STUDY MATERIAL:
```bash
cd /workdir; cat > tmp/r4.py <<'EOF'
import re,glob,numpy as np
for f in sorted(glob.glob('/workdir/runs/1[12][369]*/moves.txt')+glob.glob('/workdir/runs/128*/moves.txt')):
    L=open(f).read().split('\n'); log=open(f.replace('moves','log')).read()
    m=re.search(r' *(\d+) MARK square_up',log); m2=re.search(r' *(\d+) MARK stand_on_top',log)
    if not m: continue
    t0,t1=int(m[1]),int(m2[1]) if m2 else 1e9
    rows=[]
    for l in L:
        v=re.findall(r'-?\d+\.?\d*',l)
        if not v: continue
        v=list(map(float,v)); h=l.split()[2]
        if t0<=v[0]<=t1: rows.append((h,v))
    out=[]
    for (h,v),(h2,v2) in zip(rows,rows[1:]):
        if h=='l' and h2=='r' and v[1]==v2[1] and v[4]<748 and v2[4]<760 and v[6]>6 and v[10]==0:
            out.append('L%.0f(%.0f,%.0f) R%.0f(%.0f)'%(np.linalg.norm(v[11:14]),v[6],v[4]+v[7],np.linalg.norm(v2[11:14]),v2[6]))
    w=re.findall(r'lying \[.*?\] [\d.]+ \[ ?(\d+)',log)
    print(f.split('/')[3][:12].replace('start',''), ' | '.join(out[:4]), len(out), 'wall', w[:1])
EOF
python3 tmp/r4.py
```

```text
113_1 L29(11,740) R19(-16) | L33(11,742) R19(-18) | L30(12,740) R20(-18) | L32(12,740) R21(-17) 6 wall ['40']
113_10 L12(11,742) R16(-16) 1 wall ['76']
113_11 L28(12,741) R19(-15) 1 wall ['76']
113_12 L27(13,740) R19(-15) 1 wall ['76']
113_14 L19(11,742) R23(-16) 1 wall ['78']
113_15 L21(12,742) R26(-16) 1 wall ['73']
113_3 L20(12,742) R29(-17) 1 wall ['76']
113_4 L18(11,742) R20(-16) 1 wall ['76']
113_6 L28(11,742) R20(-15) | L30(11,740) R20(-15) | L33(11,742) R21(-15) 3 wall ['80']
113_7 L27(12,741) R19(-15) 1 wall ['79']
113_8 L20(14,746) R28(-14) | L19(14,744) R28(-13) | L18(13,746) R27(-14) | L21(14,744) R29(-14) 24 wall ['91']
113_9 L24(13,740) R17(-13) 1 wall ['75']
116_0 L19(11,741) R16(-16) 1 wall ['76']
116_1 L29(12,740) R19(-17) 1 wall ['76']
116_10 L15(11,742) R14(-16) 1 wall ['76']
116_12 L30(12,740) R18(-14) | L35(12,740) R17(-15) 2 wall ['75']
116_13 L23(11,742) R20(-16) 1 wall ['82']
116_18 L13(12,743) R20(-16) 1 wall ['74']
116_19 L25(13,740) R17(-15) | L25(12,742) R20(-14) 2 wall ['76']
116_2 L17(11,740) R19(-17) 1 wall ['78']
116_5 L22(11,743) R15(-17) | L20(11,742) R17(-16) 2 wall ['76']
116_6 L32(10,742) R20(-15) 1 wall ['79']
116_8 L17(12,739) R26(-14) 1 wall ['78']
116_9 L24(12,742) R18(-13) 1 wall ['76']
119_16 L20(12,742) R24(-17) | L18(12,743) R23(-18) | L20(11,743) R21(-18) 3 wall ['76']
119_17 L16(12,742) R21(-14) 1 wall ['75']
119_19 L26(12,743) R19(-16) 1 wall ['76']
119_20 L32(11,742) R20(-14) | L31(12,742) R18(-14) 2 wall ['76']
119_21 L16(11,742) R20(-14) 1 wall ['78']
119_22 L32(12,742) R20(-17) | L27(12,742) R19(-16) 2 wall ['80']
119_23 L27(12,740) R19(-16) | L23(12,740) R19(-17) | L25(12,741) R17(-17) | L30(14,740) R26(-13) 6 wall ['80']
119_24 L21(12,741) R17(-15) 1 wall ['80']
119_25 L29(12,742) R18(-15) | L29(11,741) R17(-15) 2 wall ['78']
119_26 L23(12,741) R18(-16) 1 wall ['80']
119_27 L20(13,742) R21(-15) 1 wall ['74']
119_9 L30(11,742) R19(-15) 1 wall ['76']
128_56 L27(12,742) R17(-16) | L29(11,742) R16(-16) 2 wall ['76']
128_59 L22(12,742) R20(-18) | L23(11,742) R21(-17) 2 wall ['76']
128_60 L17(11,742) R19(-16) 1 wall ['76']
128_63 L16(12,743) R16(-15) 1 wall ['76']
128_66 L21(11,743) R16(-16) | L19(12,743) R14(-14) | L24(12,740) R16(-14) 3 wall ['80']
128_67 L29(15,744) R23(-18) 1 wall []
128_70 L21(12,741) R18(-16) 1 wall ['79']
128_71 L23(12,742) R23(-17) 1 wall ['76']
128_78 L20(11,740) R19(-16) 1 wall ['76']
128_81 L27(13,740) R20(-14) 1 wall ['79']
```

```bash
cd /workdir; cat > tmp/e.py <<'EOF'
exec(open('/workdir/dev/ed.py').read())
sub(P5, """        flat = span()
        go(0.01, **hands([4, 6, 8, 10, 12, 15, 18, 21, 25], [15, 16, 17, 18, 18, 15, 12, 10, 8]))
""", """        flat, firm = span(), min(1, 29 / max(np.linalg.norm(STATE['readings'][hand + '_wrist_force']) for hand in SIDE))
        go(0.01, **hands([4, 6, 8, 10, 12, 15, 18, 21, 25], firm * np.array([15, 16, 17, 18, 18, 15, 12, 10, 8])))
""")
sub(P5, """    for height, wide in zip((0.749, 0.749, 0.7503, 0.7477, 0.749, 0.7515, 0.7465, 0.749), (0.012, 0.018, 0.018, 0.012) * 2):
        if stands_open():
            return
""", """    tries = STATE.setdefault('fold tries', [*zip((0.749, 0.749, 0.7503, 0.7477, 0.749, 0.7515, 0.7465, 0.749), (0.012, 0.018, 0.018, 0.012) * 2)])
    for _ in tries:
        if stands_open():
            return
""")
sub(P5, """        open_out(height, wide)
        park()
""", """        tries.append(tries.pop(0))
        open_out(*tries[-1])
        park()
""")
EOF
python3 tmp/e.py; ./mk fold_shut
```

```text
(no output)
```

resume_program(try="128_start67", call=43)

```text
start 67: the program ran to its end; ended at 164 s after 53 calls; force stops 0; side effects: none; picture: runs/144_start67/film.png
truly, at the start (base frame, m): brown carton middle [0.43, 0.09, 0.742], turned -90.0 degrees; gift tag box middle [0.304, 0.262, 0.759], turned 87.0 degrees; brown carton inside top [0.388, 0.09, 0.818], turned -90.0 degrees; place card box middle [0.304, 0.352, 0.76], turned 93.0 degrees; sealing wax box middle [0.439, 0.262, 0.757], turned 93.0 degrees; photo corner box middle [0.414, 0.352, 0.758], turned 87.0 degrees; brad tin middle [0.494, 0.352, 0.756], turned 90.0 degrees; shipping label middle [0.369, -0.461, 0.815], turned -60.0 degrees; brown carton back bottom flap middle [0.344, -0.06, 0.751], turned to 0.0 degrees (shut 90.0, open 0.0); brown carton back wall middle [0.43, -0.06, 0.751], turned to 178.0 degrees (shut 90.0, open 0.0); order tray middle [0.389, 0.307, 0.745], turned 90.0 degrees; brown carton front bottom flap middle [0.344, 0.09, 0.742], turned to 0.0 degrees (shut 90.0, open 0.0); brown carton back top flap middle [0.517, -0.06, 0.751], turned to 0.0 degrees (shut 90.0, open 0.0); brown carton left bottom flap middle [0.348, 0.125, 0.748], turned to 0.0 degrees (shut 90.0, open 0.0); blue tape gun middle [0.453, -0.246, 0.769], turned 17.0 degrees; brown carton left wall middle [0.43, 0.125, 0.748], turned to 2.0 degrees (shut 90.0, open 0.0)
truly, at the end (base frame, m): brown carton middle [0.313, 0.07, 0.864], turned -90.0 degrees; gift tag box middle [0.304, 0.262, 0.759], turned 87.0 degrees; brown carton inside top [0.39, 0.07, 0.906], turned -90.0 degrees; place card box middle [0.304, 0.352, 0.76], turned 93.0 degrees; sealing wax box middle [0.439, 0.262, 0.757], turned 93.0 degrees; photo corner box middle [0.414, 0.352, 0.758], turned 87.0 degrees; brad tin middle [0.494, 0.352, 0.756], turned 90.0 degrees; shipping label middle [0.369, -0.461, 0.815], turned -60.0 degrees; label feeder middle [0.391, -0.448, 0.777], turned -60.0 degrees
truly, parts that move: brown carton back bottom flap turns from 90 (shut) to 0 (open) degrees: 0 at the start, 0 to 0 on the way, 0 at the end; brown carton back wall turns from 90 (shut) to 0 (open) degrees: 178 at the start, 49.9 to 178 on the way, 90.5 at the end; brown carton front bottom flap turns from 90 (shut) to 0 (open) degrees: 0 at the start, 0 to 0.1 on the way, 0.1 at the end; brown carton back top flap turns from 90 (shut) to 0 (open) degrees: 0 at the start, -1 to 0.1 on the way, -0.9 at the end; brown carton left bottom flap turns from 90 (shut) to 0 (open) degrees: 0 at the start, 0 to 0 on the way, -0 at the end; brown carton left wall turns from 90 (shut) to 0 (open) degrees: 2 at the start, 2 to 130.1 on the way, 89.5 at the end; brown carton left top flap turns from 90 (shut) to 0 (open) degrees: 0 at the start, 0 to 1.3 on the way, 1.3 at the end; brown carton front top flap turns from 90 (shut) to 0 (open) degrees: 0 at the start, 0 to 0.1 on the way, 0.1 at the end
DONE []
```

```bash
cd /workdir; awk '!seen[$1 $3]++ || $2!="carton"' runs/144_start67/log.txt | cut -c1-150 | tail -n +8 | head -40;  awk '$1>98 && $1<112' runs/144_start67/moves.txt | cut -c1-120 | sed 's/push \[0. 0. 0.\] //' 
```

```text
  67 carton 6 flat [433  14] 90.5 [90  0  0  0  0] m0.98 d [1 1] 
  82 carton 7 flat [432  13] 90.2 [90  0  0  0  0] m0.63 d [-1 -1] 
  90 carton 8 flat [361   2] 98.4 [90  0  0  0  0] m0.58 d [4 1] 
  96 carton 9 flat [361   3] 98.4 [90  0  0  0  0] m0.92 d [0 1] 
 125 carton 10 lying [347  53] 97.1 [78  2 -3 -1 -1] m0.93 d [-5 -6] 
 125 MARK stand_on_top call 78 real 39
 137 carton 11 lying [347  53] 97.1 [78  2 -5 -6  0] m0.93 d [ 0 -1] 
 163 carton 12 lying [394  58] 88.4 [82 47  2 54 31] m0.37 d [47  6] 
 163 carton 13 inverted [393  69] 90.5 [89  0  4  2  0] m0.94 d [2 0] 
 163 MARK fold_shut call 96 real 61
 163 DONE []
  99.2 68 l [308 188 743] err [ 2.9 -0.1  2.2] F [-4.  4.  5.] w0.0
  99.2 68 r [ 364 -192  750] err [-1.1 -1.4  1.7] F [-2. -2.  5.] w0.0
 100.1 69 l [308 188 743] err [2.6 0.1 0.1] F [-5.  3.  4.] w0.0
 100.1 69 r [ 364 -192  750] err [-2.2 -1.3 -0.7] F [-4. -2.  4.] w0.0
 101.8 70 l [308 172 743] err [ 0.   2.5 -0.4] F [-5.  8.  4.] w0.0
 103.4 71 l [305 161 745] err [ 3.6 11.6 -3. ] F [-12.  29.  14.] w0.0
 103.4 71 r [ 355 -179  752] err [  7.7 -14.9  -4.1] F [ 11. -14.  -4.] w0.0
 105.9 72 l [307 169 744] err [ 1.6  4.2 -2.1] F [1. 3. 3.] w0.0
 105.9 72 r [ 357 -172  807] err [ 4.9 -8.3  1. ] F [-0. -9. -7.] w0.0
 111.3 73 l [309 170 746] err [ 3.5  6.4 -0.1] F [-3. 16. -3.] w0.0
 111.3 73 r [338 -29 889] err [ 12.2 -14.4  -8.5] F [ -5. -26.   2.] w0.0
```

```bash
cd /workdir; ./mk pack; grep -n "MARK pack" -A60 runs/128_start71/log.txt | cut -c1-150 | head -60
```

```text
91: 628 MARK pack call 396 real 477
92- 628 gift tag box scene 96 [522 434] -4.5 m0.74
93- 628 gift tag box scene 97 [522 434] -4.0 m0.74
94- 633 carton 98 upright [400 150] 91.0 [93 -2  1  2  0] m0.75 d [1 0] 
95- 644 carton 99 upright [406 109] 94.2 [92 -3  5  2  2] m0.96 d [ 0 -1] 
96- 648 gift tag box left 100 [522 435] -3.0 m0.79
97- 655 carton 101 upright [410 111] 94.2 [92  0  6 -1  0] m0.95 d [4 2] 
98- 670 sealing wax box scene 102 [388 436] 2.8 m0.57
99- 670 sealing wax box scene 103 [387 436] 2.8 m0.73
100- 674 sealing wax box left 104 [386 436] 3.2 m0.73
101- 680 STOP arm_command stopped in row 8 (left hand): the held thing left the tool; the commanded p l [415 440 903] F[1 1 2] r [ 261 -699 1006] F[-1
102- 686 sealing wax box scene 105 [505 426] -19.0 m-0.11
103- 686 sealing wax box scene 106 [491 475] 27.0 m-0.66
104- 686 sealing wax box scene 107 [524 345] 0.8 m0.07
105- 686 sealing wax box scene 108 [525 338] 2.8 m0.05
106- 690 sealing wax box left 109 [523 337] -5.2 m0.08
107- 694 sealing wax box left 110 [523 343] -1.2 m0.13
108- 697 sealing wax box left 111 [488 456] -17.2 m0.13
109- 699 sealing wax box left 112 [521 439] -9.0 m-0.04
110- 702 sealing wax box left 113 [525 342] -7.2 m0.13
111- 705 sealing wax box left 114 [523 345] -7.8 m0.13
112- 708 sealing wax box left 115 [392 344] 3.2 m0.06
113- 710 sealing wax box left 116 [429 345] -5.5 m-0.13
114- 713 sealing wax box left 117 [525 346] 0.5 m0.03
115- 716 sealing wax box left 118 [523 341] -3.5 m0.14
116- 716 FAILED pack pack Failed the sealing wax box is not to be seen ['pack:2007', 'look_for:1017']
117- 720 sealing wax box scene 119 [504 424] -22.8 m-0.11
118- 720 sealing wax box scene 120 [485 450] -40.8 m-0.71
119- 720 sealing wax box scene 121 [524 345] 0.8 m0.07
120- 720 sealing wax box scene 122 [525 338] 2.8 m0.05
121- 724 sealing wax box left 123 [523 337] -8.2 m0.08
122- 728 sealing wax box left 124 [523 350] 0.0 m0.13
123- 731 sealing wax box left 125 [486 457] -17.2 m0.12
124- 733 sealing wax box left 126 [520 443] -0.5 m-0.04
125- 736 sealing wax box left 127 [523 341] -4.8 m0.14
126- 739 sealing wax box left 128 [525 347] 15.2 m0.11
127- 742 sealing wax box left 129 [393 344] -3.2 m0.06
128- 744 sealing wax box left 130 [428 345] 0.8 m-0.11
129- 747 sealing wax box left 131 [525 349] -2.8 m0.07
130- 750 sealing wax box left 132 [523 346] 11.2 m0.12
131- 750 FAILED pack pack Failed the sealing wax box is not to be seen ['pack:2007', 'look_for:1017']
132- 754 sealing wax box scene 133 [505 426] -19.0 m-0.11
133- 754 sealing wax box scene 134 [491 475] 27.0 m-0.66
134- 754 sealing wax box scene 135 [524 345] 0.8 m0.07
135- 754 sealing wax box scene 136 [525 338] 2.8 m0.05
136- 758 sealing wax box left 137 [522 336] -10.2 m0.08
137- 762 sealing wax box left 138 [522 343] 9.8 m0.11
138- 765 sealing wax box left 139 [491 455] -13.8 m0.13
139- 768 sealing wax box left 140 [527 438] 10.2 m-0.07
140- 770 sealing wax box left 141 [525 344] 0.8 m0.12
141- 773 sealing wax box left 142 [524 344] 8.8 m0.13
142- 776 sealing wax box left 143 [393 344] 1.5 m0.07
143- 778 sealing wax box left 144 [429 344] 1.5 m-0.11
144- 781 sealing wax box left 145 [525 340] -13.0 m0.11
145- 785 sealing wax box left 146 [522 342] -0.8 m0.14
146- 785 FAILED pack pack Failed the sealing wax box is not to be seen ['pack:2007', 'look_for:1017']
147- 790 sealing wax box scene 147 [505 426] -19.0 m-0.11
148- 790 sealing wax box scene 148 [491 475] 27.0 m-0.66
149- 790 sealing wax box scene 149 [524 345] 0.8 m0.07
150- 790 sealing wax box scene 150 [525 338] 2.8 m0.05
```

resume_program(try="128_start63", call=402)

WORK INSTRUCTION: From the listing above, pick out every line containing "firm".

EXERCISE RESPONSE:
""", """        flat, firm = span(), min(1, 29 / max(np.linalg.norm(STATE['readings'][hand + '_wrist_force']) for hand in SIDE))
        go(0.01, **hands([4, 6, 8, 10, 12, 15, 18, 21, 25], firm * np.array([15, 16, 17, 18, 18, 15, 12, 10, 8])))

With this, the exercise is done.